Los otros acontecimientos, como los desaciertos del señor presidente, y de otros sujetos públicos que da vergüenza mencionar, el evento minero, trágico en verdad pero que se transformó en un chiste mediático, el incendio en la cárcel de San Miguel, que abre un debate ético y nos da cuenta de la sociedad en que estamos, que no es tan “adelantada” ni moderna como nos quieren hacer creer, el problema mapuche que no se inició con la terrible huelga de hambre y no ha terminado con ella, son los otros remezones que nos han hecho reflexionar a algunos sobre el país que ciertos personajes están haciendo y que otros pretenden hacer, reflexionar sobre el lugar de cada uno de nosotros en un pedacito de esta tierra, lo que afectamos al funcionamiento de la gran red y como esa gran red nos afecta.
El 2010 será inolvidable por el Bicentenario. Ese fue una conmemoración de América Latina. Nos creímos únicos, pero nuestros hermanos estaban en la misma. No se si en España lo habrán recordado como la fecha en que comenzaron a perder su imperio, me imagino que para ellos es mejor no recordar esos trágicos e inconvenientes acontecimientos. Pues bien, ¿qué significó el bicentenario? Pues, aparte de los historiadores o aficionados a la historia, estoy segura que para la gran mayoría de las personas fue una instancia para pasarlo bien, así como todos los años, pero con más pompa, con más efectos especiales, banderas gigantes, luces y chispas. Y bien por ellos, si eso fue lindo, y pasaron un buen rato. Pero es preciso recordar el origen, el inicio, pues, la HISTORIA, tras todo aquello. Sino, la fiesta no tiene sentido si no conocemos al festejado.
Pues, qué me queda de todo esto. 2010 de contrastes. Año de alzas y bajas. De encuestas que van y vienen. De un presidente ultrapresente, por los odios que mueve, por sus frases para el bronce. De un Chile conmocionado, de una América algo unida, algo separada, luchando siempre contra el coloso o haciendo acuerdos con él. Un 2010 de bonanza para nuestro país, pero de crisis mundial que no remonta en Europa. De terribles acontecimientos climáticos y tectónicos, que nos parece vaticinan un inminente fin o una renovación. El año del Mundial de fútbol, de chilito feliz, a pesar de quedar fuera después de algunos partidos; el año de Bielsa, maestro; es que se fue Bachelet y quedó él, para muchos de los nostálgicos.

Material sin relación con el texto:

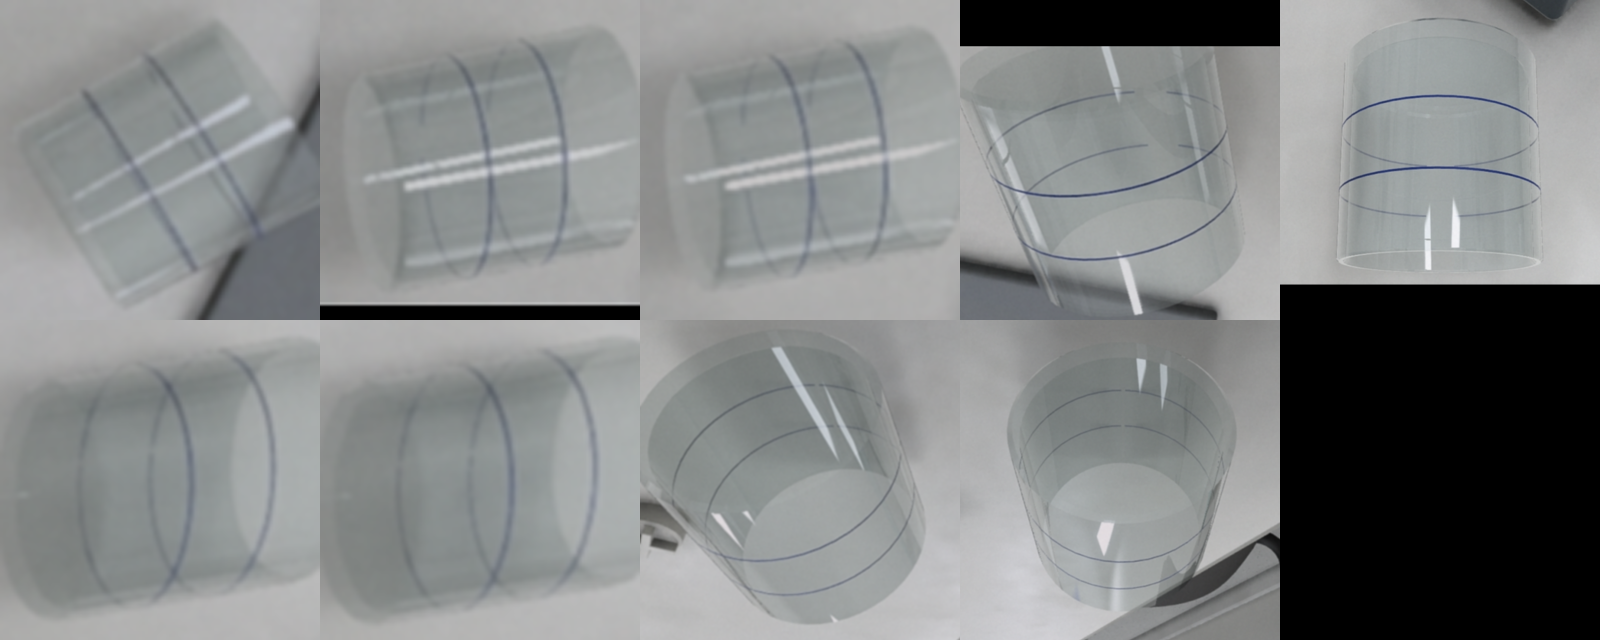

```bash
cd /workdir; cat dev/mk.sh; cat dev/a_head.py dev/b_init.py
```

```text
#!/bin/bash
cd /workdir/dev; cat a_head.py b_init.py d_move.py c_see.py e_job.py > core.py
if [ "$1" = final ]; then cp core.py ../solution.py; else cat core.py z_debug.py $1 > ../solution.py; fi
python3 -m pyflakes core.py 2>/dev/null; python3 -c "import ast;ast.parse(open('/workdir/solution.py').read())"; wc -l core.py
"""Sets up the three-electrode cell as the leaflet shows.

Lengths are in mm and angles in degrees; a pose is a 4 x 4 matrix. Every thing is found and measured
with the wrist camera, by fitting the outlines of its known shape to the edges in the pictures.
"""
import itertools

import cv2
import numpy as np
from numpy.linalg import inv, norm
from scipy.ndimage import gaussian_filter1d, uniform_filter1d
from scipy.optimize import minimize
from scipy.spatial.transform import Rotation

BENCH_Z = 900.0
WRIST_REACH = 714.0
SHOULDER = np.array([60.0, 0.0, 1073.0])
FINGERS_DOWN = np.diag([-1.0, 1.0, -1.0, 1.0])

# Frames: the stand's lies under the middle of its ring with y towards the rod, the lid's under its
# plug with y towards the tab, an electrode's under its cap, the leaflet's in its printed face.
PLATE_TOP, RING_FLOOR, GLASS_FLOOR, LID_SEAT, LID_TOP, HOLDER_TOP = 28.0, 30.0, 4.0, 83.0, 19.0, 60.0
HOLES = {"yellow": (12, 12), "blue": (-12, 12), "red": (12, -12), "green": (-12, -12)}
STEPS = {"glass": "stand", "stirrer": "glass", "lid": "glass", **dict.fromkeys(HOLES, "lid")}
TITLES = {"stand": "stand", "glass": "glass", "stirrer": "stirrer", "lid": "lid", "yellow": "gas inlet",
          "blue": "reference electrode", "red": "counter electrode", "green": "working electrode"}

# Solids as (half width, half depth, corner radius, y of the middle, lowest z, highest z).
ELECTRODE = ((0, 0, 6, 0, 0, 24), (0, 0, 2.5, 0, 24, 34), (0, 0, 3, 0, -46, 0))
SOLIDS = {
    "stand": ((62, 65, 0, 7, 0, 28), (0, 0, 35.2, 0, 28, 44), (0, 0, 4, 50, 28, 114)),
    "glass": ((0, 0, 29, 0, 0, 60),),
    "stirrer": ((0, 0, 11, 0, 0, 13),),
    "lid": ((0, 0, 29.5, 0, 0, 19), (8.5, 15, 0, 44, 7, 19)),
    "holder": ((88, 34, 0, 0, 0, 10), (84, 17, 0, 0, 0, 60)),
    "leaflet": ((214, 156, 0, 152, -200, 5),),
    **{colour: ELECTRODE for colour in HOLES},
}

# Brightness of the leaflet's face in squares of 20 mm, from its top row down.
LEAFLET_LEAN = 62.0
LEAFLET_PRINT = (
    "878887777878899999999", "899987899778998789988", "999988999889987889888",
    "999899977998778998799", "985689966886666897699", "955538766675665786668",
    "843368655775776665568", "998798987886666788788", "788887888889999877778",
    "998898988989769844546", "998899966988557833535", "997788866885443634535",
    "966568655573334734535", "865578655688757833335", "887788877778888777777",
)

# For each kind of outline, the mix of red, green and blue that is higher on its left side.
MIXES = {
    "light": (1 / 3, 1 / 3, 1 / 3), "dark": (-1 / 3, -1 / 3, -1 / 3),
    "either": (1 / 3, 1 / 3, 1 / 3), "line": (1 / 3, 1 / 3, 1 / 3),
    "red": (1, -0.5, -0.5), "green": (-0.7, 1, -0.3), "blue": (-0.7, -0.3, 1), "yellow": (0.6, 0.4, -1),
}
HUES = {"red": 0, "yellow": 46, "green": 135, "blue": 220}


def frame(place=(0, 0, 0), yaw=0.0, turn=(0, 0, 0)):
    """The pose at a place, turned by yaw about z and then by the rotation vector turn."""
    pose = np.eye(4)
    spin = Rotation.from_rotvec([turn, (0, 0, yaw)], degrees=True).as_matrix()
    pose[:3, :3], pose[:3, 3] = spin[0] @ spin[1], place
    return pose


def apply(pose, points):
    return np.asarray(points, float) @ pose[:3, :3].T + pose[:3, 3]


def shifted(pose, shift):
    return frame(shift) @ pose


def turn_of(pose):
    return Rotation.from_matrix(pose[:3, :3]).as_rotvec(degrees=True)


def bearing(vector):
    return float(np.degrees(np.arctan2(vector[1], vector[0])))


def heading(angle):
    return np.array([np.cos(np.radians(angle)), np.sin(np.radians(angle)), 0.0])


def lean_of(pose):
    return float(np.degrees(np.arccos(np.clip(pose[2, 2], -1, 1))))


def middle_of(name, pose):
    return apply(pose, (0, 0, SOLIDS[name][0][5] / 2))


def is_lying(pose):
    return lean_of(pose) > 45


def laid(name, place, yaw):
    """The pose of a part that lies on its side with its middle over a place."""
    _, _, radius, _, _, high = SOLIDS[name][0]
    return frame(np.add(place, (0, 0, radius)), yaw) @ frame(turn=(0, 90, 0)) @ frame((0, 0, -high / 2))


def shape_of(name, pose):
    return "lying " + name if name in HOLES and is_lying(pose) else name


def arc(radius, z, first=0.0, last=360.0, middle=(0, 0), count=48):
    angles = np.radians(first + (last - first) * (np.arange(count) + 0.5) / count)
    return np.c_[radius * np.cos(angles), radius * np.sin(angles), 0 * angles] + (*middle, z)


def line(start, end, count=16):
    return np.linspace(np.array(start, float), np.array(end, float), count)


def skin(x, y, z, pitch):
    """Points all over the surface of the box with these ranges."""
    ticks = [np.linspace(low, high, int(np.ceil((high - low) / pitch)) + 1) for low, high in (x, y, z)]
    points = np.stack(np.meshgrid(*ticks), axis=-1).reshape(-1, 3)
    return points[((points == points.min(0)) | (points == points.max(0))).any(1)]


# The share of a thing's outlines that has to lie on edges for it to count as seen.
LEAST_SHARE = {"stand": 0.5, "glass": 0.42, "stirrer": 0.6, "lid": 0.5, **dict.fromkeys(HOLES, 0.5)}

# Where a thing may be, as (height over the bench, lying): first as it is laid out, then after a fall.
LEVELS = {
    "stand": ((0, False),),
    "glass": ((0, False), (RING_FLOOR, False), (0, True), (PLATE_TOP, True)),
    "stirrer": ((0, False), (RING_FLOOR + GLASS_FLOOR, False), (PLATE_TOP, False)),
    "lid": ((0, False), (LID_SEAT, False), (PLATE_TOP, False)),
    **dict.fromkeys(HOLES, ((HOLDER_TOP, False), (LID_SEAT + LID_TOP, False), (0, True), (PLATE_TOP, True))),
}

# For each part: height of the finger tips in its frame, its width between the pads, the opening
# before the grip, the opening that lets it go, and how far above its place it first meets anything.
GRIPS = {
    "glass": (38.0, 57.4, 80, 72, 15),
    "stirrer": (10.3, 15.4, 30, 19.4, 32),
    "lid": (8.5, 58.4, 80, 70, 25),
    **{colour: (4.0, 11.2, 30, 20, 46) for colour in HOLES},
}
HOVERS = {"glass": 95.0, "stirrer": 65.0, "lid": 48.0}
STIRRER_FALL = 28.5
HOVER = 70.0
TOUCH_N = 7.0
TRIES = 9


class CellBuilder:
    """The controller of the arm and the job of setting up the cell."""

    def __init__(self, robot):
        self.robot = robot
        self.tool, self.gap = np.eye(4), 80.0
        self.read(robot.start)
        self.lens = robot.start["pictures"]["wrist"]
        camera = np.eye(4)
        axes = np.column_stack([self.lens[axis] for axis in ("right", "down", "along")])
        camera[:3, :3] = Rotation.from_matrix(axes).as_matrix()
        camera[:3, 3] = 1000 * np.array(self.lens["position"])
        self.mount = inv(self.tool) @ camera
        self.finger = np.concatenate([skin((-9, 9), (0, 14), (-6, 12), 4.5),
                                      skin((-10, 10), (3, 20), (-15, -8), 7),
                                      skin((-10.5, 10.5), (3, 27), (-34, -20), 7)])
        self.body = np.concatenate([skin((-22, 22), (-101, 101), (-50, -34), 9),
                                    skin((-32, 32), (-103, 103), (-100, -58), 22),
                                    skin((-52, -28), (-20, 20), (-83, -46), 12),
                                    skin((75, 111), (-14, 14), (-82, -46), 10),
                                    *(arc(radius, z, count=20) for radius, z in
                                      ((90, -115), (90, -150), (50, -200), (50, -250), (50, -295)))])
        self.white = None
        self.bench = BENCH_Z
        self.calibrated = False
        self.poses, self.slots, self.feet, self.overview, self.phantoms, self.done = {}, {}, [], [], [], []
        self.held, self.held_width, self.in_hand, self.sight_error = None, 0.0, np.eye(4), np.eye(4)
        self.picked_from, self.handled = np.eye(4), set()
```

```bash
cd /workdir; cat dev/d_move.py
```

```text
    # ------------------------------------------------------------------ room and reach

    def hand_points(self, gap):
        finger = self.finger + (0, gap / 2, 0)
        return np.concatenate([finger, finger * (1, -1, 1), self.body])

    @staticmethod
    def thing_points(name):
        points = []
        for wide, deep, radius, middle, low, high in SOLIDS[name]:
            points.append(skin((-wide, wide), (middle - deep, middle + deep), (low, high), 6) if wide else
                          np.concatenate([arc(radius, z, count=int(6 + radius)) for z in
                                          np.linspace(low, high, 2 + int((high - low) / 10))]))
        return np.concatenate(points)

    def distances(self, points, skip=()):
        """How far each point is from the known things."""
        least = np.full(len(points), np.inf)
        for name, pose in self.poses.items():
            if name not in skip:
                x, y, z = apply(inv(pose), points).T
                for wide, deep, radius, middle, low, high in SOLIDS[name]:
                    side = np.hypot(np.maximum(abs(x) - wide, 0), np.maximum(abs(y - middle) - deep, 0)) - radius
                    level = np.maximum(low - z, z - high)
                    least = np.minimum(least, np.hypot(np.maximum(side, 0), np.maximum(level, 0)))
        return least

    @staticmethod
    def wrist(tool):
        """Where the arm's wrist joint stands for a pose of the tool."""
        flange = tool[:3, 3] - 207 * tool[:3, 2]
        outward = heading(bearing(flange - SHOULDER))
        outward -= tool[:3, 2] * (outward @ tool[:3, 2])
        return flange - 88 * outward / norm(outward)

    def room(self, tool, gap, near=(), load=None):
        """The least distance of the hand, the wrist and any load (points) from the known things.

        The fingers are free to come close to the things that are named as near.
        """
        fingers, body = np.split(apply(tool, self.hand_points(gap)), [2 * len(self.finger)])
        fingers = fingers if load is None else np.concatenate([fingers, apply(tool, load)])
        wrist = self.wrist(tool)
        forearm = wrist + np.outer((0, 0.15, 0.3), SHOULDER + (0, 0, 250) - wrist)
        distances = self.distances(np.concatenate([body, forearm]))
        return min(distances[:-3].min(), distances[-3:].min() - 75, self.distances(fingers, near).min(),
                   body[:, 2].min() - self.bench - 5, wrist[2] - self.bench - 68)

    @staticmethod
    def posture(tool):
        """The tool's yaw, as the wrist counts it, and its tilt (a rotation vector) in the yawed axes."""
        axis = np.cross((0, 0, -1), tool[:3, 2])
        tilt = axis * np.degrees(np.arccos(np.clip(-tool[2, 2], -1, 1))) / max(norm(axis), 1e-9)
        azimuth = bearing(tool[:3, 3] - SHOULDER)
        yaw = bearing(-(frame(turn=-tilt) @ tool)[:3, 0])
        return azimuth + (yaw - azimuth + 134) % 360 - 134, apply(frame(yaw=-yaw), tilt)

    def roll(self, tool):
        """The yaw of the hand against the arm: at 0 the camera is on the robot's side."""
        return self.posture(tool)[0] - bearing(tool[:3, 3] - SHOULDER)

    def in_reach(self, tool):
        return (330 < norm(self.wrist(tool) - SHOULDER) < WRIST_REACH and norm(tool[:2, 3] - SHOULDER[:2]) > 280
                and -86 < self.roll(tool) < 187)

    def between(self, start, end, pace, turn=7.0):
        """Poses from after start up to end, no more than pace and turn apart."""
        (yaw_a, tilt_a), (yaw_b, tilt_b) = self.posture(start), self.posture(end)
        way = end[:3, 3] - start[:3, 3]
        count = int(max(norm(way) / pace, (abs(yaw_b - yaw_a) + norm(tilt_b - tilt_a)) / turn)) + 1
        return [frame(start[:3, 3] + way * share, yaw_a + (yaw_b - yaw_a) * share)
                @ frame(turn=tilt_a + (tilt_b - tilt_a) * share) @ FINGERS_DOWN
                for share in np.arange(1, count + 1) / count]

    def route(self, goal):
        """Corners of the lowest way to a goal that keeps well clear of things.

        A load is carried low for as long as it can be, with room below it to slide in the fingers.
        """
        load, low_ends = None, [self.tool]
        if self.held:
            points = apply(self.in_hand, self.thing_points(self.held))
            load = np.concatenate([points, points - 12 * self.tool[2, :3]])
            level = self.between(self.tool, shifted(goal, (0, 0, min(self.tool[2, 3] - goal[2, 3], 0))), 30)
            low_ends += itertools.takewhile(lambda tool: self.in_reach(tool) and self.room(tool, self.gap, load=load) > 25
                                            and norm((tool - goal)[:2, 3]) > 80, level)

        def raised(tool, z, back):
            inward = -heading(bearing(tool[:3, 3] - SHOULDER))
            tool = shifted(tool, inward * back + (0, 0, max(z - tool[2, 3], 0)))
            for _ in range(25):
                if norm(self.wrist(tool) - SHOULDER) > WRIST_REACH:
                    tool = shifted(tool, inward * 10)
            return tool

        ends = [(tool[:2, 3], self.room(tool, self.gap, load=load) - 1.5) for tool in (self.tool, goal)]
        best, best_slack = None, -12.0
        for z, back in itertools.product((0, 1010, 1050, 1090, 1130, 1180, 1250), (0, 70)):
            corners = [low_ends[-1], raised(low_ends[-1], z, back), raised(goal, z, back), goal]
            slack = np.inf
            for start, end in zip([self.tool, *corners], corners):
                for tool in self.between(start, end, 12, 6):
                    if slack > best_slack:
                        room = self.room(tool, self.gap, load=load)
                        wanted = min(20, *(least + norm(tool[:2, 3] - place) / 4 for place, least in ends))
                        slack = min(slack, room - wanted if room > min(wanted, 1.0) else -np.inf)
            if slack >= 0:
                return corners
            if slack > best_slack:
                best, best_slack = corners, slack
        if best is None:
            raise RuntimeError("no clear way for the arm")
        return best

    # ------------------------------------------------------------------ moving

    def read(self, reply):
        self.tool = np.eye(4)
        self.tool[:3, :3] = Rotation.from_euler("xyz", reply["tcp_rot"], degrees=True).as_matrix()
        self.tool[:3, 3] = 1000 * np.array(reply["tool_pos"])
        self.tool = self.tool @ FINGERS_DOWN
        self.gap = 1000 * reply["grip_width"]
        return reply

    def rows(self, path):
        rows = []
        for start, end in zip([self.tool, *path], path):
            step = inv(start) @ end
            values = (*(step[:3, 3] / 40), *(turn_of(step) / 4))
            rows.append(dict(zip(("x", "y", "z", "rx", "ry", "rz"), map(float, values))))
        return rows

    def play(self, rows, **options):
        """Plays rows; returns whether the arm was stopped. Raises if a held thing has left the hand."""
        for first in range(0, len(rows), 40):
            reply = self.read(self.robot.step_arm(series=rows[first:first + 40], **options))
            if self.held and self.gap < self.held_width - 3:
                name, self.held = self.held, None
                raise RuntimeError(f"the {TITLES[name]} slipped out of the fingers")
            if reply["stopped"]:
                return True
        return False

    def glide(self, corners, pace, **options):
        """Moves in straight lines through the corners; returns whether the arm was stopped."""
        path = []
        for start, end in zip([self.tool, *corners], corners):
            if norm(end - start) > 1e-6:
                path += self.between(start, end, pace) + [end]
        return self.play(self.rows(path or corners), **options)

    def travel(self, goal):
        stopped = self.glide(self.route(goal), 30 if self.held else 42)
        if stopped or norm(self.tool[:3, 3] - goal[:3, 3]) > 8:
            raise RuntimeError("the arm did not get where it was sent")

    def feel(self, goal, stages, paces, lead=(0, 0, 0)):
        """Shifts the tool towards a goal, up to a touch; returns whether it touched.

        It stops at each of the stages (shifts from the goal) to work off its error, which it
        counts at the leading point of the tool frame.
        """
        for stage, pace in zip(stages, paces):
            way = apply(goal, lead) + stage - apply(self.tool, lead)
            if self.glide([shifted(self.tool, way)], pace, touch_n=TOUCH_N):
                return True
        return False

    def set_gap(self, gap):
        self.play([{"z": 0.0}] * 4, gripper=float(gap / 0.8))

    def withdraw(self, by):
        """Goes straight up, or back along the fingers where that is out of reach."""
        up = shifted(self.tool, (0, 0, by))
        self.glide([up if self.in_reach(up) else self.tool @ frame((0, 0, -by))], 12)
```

Pues ya aprendimos mucho, conocemos un poco más el mundo, sabemos las cosas que pasan cuando se nos mueve el piso, cuando el mar se levanta; sabemos que los trabajadores mineros viven al filo de la muerte todo el tiempo, y que los presos están en condiciones inhumanas. Que las leyes laborales están en la mira, pero vaya uno a saber si en algo mejorarán. Que los funcionarios públicos aún luchan por no seguir siendo despedidos y por que se les de un sueldo más digno. Hay tanto por hacer aún. Hay tanto por lo cual luchar, alegar, criticar, pero también construir, renovar, aportar, mejorar.
Lo importante es seguir. No bajar la voz, no dejar de escuchar, aprender, y hablar. Pero también hacer. Caminar, dar la mano y reunir fuerzas junto a otros que deben seguir adelante en una sola mirada, en un solo horizonte.
Pues para mi 2011 es eso, año de definiciones, año de renovación, año de seguridad, de decir lo que pienso con más fuerza. Año de comprender más, y de proponer más. Año de ayudar, acompañar y mejorar!